Page 101 of Wild Reverence
LXXVIII
Phantoms We Create
MATILDA
The wasteland was more beautiful than I remembered.
Undulating pink hills, a sunset sky teeming with stars and moons and suns, an iridescent stream that flowed like a song.
It took me a moment to gain my bearings, to realize that I had not entered this realm through a wasted doorway but by soul alone.
I could draw breath, but I did not need to. There was no pulse to feel in my wrists, my throat.
A deep wound in my chest was damp with blood.
I was dead.
My body was still solid and familiar, although it felt untethered in a way I could not explain.
I felt an immense thirst, which prompted me to walk along the road I had traveled before, knowing it would lead me to the gate.
That is when I started to remember my final moments.
Bade’s death had come first. Then Warin’s, by my hand.
Then my own ending, embraced in Vincent’s arms.
It had been gentle, this passing unto death. It had been like falling asleep.
Bade.
I began to run, eager to see him. There was no weight to hold me down; I flew over the hills as if I had grown wings, slowing only when I reached the last summit that overlooked the gate.
Bade was still on the road, cresting the hill, walking slowly.
But he must have heard me coming. He paused and turned.
“ Matilda, ” he said, his face taut. “You should not be here.” But then he saw the blood that dribbled down my tunic, a wound that matched his own, and his shoulders stooped. “Was it him ?”
I glanced down the remaining stretch of road to see Warin was standing at the mist’s entrance.
He must have cut in front of Bade, which did not surprise me.
The Gatekeeper had brought out her measuring scales and was currently listening to him, weighing his life.
He did not have many bones in his favor yet; he had come to her disgraced, stripped of all his magic.
Magic that was now mine, and I could feel it, woven into my very essence.
Warin waved his hands. I could hear his voice rising, although I could not catch the words.

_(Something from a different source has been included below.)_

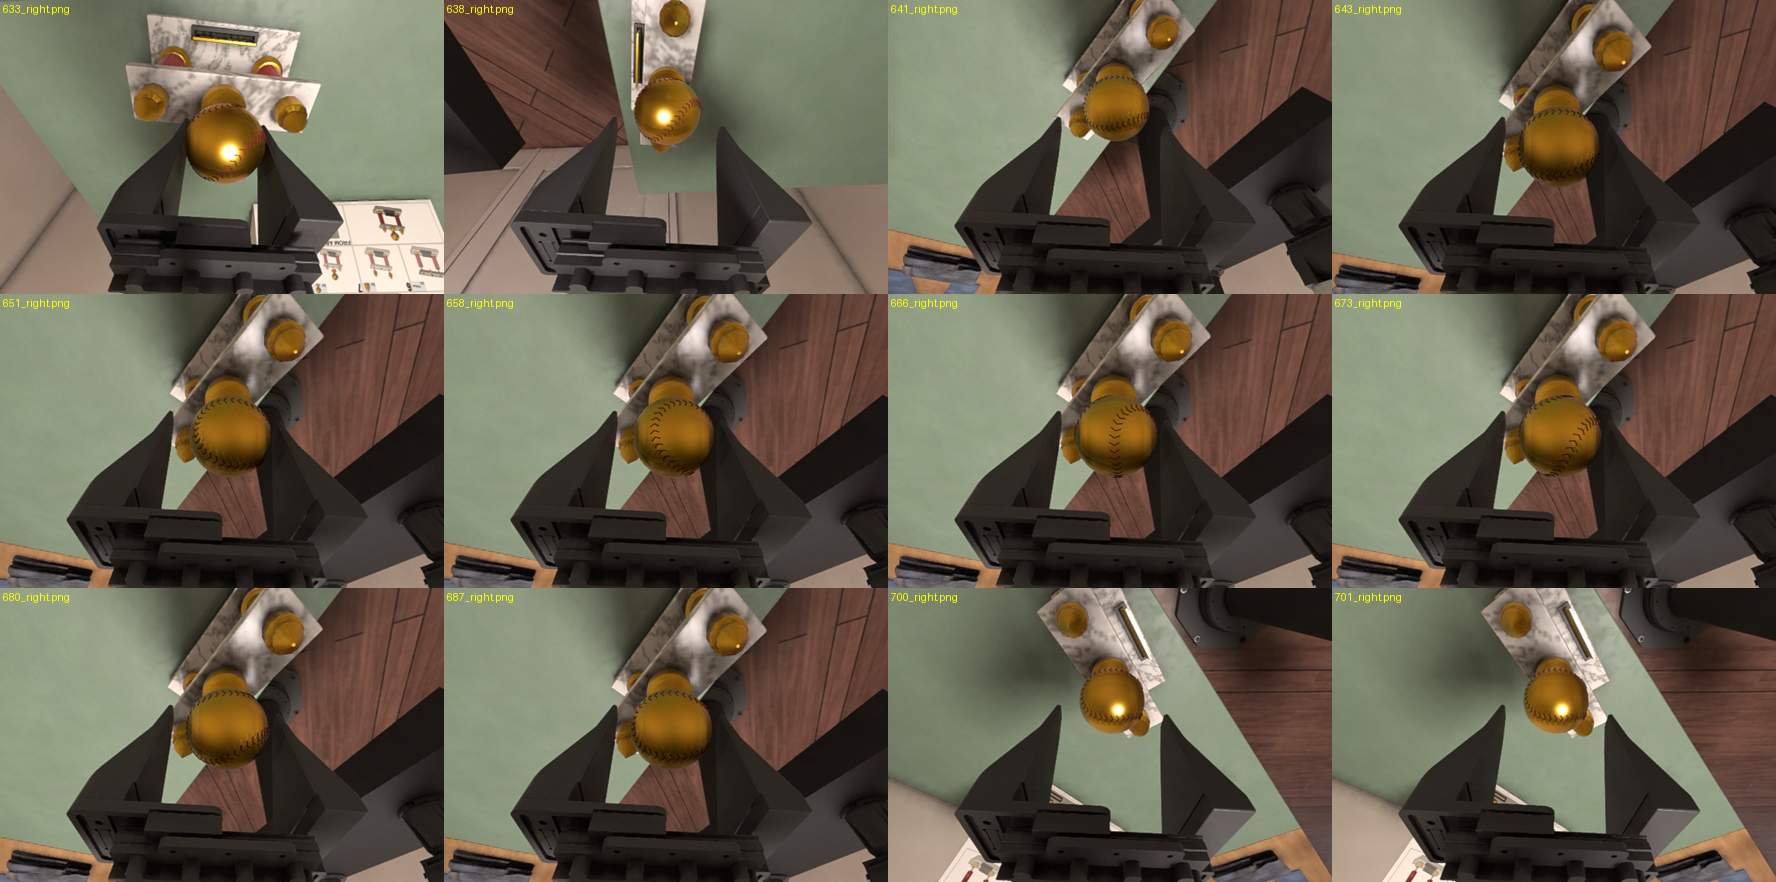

He sounded impatient, angry. The Gatekeeper merely cocked an eyebrow at him.
“Yes,” I replied, returning my gaze to Bade. “I now have spring, iron, and rivers to my name, but I am not war. Do you know why?”
“This is Adria’s doing.”
“And the two stars she gave you?”
Bade was quiet for a moment, as if thinking of her pained him. “Yes. As she also gave to you.”
“I still do not understand.”
“She is more than the goddess of peace. She is the matriarch of the mortal realm and can weave constellations into crowns, bestowing them upon any divine of her choosing. Such a crown can never be stolen once it is granted, which means the magic that divine possesses cannot be stolen either. Warin might have slayed me, but my magic was protected by the crown Adria gave to me. It is mine and will always be mine.”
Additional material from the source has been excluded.